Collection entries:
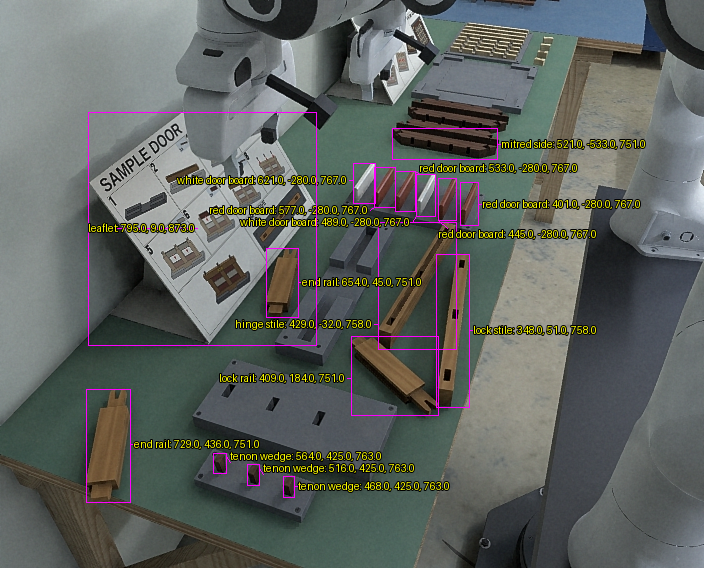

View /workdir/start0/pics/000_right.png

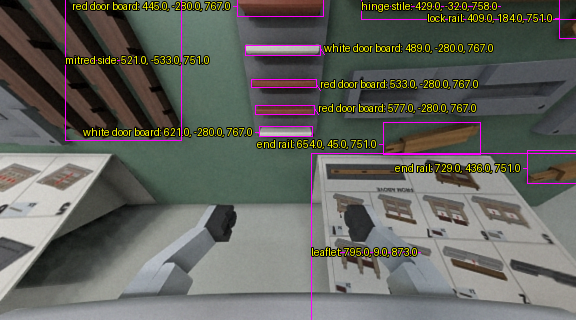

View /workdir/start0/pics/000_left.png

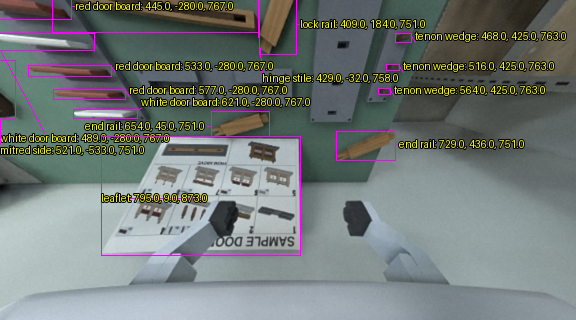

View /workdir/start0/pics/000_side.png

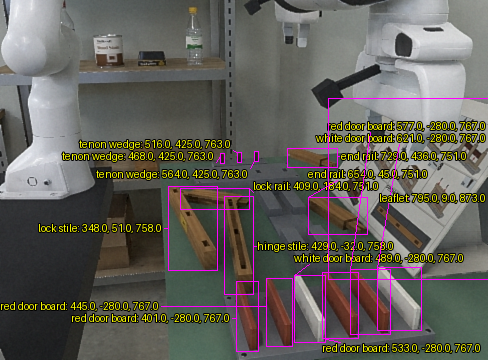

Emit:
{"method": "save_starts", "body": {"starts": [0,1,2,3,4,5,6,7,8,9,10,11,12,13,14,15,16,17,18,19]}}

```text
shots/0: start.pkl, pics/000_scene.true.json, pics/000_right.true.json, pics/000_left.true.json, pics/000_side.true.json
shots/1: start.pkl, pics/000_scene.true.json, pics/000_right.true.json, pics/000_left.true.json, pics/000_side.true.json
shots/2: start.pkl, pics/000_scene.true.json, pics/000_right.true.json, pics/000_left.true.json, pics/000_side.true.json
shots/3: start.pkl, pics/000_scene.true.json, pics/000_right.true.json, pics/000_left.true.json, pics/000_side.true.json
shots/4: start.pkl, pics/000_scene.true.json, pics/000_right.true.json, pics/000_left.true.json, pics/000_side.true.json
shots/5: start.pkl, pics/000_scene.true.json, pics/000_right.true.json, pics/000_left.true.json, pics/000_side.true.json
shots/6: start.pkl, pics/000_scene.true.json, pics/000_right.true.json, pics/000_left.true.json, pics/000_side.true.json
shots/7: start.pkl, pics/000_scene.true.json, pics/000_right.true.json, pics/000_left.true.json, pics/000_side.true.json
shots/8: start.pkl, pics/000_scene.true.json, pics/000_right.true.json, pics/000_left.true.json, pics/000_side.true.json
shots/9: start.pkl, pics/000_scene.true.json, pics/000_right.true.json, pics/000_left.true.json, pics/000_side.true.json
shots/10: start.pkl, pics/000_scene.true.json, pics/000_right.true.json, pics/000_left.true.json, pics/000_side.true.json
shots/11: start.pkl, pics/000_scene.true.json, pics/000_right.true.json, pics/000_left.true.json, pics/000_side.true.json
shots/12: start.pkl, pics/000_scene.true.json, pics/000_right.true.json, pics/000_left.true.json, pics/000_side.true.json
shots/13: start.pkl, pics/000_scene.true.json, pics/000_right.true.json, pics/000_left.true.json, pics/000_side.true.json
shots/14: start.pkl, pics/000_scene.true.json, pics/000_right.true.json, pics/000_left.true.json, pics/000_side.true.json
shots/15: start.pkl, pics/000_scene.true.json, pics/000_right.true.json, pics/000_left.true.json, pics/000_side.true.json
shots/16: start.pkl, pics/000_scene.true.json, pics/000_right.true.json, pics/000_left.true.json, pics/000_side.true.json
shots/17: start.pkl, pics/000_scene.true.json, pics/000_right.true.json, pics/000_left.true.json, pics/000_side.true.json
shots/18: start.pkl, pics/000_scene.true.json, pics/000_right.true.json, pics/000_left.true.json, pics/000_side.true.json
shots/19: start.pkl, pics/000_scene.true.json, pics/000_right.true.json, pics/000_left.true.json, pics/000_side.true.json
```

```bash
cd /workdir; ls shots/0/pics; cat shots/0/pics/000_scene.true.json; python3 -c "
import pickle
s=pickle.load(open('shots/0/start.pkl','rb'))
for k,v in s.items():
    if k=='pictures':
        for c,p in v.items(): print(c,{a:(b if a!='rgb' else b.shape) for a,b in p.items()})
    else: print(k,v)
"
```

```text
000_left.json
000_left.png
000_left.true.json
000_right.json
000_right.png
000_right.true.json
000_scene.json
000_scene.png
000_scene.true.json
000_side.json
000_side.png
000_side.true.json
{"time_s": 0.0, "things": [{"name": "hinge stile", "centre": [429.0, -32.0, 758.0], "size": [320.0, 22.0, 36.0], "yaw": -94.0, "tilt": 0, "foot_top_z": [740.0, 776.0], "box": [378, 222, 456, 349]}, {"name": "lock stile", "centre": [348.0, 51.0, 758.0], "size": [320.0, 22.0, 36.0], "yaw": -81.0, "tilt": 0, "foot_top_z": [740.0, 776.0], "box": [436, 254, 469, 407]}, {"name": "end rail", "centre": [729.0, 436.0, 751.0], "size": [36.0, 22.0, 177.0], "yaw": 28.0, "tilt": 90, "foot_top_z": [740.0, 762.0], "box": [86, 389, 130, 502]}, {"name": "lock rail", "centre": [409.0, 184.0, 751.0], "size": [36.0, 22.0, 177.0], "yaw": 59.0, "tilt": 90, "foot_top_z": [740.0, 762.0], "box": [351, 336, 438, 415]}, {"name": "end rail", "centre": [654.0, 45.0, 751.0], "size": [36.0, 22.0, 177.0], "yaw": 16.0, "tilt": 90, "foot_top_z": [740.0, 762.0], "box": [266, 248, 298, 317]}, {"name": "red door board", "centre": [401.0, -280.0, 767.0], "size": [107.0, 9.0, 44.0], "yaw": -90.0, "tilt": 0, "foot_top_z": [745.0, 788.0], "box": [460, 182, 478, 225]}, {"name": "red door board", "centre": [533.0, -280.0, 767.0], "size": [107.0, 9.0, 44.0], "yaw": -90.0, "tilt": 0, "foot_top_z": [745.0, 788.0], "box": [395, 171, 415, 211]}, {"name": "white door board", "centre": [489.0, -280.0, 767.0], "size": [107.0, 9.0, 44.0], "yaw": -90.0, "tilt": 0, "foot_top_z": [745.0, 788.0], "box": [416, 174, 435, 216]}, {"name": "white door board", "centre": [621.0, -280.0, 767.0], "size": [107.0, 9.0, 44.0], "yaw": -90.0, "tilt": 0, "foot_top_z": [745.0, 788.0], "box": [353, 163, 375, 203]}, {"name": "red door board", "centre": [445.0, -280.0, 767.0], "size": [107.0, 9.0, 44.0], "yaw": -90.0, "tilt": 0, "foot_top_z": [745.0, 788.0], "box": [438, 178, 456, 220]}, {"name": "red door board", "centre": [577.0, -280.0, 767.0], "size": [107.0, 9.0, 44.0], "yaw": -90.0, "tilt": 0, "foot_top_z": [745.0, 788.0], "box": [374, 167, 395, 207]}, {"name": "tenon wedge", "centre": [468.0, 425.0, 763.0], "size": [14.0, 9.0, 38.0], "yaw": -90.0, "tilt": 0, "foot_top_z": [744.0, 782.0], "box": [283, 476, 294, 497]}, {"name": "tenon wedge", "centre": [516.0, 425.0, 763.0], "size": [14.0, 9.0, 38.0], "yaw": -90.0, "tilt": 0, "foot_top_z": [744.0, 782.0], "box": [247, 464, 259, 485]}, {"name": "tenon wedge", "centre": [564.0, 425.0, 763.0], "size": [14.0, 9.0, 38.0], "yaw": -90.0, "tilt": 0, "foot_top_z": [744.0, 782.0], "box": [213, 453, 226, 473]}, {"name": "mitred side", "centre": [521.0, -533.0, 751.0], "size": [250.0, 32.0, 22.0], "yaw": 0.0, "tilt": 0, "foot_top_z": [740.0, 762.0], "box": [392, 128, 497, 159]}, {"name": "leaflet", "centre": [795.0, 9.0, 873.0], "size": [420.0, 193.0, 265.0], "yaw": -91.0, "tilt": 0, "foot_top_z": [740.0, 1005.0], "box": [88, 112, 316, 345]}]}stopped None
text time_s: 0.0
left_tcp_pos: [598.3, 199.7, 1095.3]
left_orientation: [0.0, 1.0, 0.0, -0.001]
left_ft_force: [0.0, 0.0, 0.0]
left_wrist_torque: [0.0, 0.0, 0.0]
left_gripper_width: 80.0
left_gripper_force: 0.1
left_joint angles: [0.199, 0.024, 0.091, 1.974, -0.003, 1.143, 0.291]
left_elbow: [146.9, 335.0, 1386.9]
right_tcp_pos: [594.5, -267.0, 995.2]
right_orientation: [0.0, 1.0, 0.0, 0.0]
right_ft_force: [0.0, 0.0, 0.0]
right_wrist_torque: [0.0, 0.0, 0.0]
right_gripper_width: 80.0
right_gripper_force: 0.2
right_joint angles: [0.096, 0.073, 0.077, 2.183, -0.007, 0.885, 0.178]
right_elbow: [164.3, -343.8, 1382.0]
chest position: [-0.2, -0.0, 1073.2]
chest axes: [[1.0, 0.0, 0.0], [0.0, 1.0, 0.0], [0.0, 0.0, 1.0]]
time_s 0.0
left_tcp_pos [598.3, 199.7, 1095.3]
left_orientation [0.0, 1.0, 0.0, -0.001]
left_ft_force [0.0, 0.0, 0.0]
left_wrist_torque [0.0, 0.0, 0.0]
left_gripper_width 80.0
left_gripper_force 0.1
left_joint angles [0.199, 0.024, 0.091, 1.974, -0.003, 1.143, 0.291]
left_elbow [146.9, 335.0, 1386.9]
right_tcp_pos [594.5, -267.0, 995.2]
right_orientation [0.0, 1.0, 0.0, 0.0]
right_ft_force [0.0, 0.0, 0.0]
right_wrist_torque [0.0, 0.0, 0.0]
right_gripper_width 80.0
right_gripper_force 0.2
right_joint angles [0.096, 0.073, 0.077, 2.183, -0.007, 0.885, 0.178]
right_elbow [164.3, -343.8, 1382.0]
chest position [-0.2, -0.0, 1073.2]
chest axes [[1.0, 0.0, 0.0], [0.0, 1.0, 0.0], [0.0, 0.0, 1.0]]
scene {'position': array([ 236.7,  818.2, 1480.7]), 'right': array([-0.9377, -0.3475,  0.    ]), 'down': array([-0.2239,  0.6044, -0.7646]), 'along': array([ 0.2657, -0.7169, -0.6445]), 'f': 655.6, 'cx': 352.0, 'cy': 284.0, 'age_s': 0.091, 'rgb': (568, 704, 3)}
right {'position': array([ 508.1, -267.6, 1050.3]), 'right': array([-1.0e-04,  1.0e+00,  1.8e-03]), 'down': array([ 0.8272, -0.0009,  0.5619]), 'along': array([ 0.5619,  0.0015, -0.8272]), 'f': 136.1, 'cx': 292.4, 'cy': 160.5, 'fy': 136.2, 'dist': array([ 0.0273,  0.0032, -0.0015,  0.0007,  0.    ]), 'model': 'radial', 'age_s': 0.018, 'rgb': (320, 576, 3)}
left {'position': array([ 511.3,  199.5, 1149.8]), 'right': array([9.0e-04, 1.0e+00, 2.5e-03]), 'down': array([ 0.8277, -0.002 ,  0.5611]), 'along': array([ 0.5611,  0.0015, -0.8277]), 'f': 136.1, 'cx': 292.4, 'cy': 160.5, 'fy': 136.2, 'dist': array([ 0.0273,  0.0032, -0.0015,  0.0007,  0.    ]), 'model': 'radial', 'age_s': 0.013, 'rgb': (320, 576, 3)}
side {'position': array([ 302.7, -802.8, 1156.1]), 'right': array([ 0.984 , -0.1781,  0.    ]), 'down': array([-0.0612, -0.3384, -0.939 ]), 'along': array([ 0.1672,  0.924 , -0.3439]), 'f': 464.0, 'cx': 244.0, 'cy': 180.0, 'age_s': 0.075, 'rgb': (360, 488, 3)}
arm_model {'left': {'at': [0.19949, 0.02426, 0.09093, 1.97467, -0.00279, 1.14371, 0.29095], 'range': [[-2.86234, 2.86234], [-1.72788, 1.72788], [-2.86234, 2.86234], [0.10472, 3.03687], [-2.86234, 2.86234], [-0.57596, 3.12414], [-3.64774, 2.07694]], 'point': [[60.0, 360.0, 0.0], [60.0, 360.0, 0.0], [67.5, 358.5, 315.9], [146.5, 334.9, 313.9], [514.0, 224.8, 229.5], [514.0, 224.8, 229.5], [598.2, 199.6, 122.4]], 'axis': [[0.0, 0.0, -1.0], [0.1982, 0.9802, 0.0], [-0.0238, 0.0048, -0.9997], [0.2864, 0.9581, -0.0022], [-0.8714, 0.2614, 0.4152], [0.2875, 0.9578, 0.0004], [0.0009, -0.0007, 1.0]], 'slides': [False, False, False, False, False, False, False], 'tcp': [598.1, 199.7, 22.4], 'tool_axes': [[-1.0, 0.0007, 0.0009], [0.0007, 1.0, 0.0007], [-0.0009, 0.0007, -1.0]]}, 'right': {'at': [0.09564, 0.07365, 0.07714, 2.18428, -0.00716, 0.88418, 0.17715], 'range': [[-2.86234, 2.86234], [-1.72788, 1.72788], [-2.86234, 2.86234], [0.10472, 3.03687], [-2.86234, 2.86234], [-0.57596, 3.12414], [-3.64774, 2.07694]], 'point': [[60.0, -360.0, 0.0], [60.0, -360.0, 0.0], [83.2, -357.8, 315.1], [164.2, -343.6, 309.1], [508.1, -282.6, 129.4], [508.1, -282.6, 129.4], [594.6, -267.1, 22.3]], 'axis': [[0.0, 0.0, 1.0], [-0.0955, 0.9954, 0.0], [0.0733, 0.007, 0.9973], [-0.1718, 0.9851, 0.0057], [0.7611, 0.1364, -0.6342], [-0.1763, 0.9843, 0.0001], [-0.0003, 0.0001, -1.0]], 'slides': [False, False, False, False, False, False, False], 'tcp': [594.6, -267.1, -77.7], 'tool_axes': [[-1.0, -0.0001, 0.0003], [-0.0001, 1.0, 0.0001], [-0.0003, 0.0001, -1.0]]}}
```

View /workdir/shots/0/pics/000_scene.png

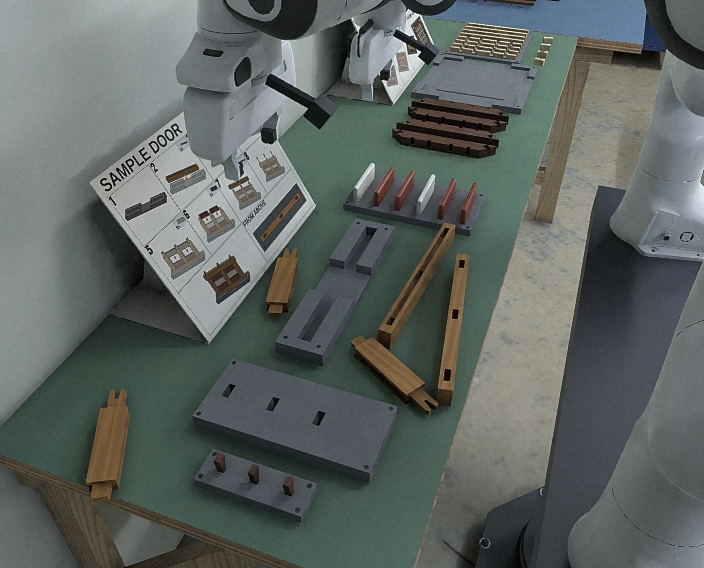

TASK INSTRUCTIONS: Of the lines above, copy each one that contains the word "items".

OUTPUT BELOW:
for k,v in s.items():
        for c,p in v.items(): print(c,{a:(b if a!='rgb' else b.shape) for a,b in p.items()})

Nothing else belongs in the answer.